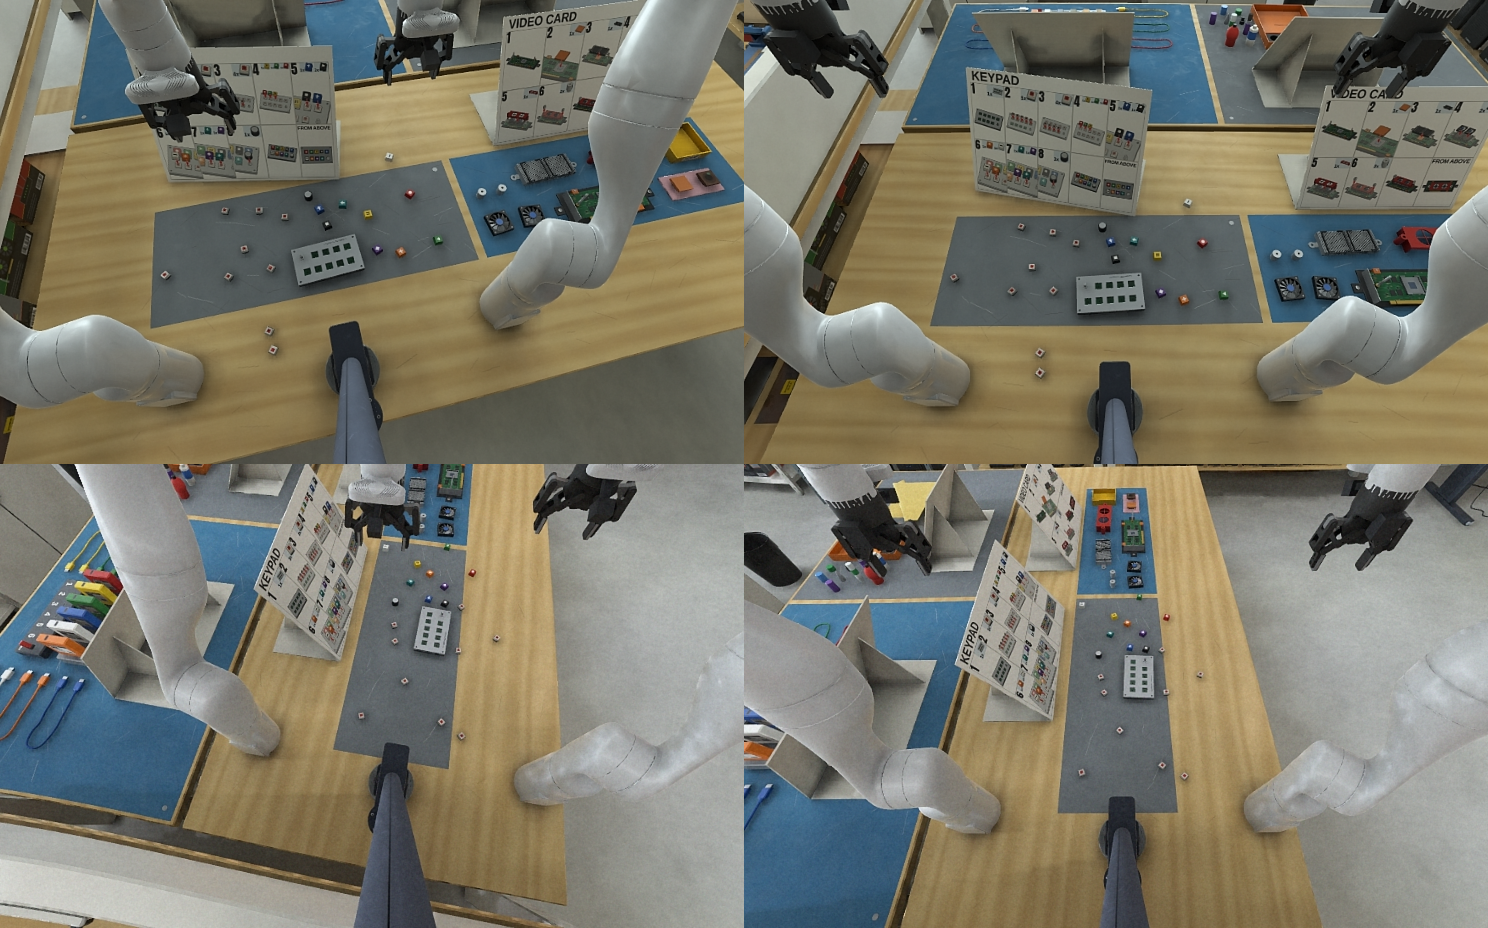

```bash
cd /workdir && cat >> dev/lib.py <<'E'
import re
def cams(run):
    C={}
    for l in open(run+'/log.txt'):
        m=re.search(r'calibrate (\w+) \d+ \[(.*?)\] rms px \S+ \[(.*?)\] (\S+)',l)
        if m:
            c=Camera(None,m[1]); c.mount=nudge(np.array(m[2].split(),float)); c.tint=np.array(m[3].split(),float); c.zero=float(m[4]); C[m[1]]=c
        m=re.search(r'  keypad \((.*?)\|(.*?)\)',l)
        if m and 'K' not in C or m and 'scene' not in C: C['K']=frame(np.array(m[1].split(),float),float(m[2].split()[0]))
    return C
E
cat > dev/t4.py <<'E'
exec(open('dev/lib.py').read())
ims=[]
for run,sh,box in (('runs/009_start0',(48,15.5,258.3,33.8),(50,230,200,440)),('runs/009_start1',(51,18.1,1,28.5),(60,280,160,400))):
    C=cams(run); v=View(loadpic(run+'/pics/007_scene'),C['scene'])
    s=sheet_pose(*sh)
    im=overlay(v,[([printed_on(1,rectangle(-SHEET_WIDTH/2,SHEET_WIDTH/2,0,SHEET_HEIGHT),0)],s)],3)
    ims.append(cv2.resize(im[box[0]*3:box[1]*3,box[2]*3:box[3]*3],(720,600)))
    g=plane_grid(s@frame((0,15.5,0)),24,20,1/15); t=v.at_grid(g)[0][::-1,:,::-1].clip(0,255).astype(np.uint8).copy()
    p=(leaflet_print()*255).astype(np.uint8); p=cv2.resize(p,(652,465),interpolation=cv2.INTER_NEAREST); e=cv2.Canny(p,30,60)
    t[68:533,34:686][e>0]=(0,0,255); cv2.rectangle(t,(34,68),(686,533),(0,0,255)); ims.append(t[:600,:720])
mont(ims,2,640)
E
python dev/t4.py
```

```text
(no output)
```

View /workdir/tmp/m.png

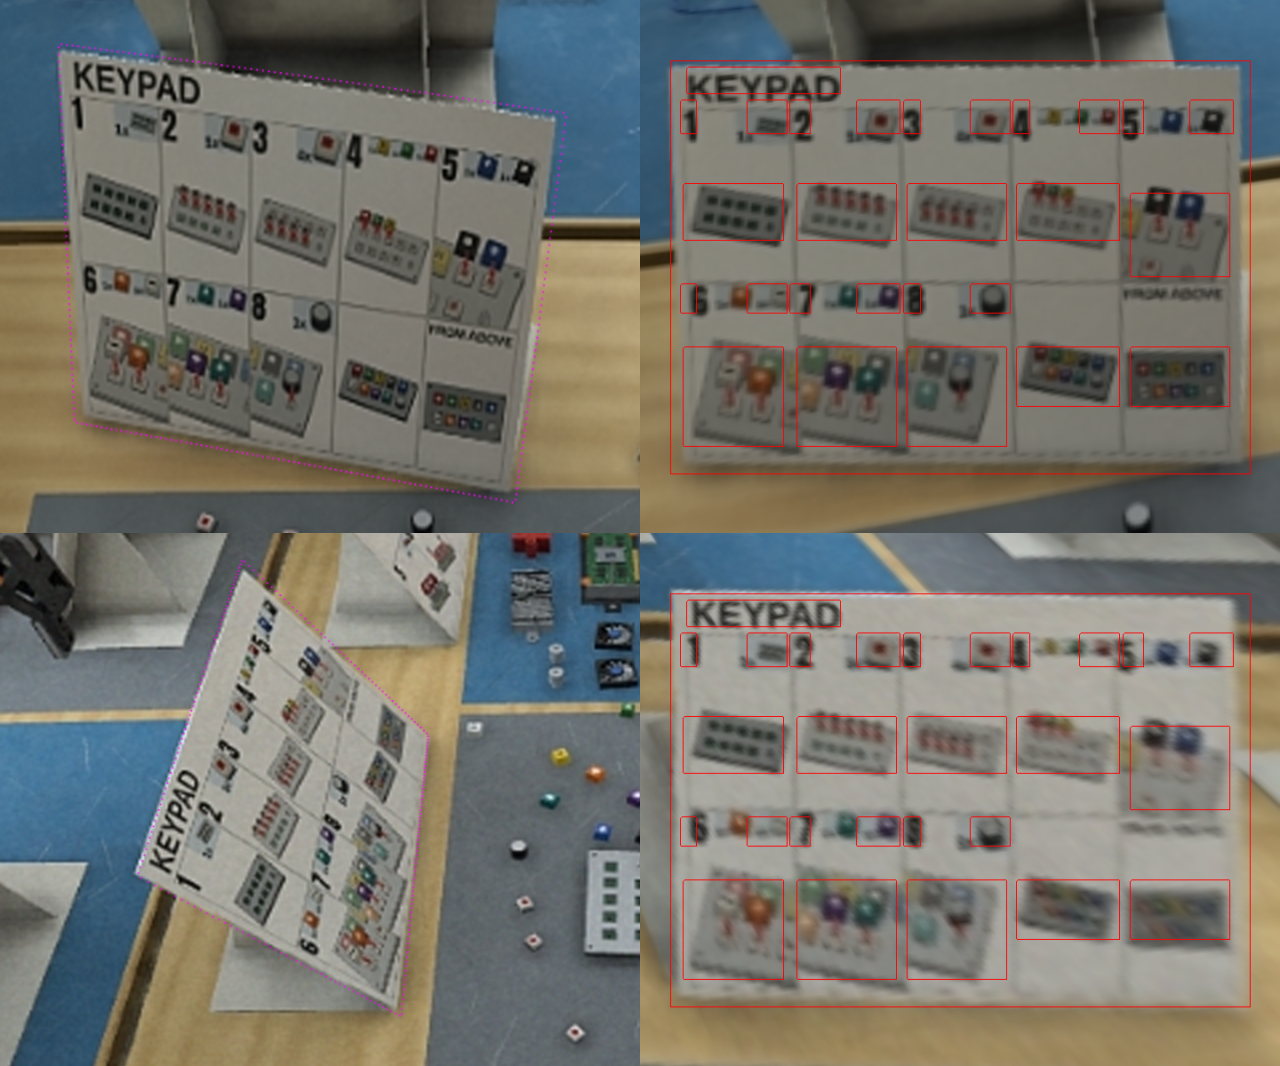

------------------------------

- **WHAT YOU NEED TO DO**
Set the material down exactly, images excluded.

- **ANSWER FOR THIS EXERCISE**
```bash
cd /workdir && cat >> dev/lib.py <<'E'
import re
def cams(run):
    C={}
    for l in open(run+'/log.txt'):
        m=re.search(r'calibrate (\w+) \d+ \[(.*?)\] rms px \S+ \[(.*?)\] (\S+)',l)
        if m:
            c=Camera(None,m[1]); c.mount=nudge(np.array(m[2].split(),float)); c.tint=np.array(m[3].split(),float); c.zero=float(m[4]); C[m[1]]=c
        m=re.search(r'  keypad \((.*?)\|(.*?)\)',l)
        if m and 'K' not in C or m and 'scene' not in C: C['K']=frame(np.array(m[1].split(),float),float(m[2].split()[0]))
    return C
E
cat > dev/t4.py <<'E'
exec(open('dev/lib.py').read())
ims=[]
for run,sh,box in (('runs/009_start0',(48,15.5,258.3,33.8),(50,230,200,440)),('runs/009_start1',(51,18.1,1,28.5),(60,280,160,400))):
    C=cams(run); v=View(loadpic(run+'/pics/007_scene'),C['scene'])
    s=sheet_pose(*sh)
    im=overlay(v,[([printed_on(1,rectangle(-SHEET_WIDTH/2,SHEET_WIDTH/2,0,SHEET_HEIGHT),0)],s)],3)
    ims.append(cv2.resize(im[box[0]*3:box[1]*3,box[2]*3:box[3]*3],(720,600)))
    g=plane_grid(s@frame((0,15.5,0)),24,20,1/15); t=v.at_grid(g)[0][::-1,:,::-1].clip(0,255).astype(np.uint8).copy()
    p=(leaflet_print()*255).astype(np.uint8); p=cv2.resize(p,(652,465),interpolation=cv2.INTER_NEAREST); e=cv2.Canny(p,30,60)
    t[68:533,34:686][e>0]=(0,0,255); cv2.rectangle(t,(34,68),(686,533),(0,0,255)); ims.append(t[:600,:720])
mont(ims,2,640)
E
python dev/t4.py
```

```text
(no output)
```

View /workdir/tmp/m.png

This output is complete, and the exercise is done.